As was mentioned previously, Spyral is capable of running multiple data files in parallel. This is acheived through the python multiprocessing library. In the configuration file, there is a parameter named n_processors. The value of this parameter indicates to Spyral the maximum number of processors which can be spawned. Spyral will then inspect the data load that was submitted in the configuration and attempt to balance the load across the processors as equally as possible.

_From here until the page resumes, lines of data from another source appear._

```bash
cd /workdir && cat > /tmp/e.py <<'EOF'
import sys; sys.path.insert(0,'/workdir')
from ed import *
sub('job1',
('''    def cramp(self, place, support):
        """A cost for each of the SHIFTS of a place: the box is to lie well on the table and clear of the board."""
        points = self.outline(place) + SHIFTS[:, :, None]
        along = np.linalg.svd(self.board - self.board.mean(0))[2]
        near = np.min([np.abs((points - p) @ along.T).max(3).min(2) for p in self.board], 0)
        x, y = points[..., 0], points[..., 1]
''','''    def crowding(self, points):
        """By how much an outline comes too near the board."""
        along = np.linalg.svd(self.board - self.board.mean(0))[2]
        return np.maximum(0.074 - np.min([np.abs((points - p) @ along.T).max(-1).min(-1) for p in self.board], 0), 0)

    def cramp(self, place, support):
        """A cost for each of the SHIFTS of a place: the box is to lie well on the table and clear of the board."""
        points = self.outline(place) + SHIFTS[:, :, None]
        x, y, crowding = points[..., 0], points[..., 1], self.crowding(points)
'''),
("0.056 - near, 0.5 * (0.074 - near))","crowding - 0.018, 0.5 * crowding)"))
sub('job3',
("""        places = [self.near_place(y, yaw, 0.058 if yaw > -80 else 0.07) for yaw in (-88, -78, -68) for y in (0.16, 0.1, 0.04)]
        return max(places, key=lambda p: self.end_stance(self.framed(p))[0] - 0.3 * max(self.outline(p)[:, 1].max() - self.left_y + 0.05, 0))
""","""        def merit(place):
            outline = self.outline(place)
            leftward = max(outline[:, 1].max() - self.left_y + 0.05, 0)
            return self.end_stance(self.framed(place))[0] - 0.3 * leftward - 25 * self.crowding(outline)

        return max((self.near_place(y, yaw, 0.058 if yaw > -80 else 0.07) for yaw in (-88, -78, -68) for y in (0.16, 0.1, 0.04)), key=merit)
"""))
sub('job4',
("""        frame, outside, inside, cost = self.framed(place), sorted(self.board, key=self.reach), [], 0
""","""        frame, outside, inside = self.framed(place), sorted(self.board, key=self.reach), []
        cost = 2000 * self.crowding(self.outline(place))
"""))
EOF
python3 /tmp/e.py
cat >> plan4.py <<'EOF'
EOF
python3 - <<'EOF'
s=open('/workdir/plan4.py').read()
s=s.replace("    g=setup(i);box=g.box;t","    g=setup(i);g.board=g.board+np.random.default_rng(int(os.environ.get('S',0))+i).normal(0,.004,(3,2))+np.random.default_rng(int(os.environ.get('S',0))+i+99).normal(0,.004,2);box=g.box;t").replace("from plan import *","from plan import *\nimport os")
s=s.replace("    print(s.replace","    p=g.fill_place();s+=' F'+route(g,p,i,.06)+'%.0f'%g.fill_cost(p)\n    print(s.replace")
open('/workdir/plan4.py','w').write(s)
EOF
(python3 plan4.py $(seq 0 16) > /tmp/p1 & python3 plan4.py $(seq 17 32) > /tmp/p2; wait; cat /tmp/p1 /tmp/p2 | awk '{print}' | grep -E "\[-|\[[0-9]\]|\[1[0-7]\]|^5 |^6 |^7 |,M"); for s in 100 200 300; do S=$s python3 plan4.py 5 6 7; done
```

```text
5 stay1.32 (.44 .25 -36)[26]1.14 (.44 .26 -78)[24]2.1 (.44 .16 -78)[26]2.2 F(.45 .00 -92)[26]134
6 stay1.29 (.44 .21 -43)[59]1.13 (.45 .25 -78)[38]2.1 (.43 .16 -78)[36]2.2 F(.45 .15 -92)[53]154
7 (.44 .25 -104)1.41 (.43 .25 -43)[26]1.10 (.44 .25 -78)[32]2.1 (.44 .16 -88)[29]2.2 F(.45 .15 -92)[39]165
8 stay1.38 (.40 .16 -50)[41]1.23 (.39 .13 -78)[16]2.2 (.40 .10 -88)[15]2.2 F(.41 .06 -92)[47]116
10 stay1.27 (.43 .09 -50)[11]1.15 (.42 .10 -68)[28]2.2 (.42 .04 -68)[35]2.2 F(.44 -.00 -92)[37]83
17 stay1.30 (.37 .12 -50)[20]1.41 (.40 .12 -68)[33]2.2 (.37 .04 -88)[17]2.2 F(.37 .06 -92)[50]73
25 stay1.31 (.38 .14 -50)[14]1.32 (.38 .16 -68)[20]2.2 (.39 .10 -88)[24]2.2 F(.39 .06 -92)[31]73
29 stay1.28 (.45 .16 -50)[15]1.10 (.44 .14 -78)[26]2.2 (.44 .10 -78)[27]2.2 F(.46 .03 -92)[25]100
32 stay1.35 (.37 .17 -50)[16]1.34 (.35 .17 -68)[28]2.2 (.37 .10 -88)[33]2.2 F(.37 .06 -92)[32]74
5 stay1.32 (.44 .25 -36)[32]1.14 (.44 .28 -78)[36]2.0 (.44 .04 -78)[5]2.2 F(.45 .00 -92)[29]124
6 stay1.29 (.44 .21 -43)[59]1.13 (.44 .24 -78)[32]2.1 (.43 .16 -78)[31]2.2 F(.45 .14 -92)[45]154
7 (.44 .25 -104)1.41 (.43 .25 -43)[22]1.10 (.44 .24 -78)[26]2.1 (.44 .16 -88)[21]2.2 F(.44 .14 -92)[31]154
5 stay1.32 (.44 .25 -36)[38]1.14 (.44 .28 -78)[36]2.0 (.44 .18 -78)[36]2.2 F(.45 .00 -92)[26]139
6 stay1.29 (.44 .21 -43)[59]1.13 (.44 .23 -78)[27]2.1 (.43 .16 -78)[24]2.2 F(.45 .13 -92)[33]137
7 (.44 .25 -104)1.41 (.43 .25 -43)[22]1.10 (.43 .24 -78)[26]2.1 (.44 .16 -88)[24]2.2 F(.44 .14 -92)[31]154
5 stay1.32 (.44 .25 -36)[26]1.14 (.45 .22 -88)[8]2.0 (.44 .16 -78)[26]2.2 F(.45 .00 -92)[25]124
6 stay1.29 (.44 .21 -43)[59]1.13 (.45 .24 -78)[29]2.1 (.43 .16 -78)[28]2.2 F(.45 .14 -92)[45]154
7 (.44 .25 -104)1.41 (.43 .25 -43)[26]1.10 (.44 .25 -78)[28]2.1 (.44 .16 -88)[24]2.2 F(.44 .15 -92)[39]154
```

Some notes about parallel processing:

• In job environments (SLURM, etc.), you won't want to have the typical progress display provided by Spyral. Disable terminal output using the --no-term flag (i.e. python main.py --no-term CONFIG).
• The number of processors should not exceed the number of physical cores in the system being used MINUS one (the extra one is the parent process which is monitoring the children). Doing so could result in extreme slow down and potential unresponsive behavior.
• In general, it is best if the number of data files to be processed is evenly divisible by the number of processors. Otherwise, by necessity, the work load will be uneven across the processors.
• Spyral will sometimes run fewer processes than requested. This is usually in the case where the number of requested processors is greater than the number of files to be processed.

Logs and Output

Spyral creates a set of logfiles when it is run (located in the log directory of the workspace). These logfiles can contain critical information describing the state of Spyral. In particular, if Spyral has a crash, the logfiles can be useful for determining what went wrong. A logfile is created for each process (including the parent process). The files are labeld by process number (or as parent in the case of the parent).

By default, Spyral prints some basic information to the terminal and provides progress monitoring in the form of a progress bar for each processor. This can be disabled by passing the --no-term option

python main.py --no-term CONFIG

Notebooks

The notebook directory of Spyral contains several useful Jupyter notebooks for data visualization, including making particle ID gates.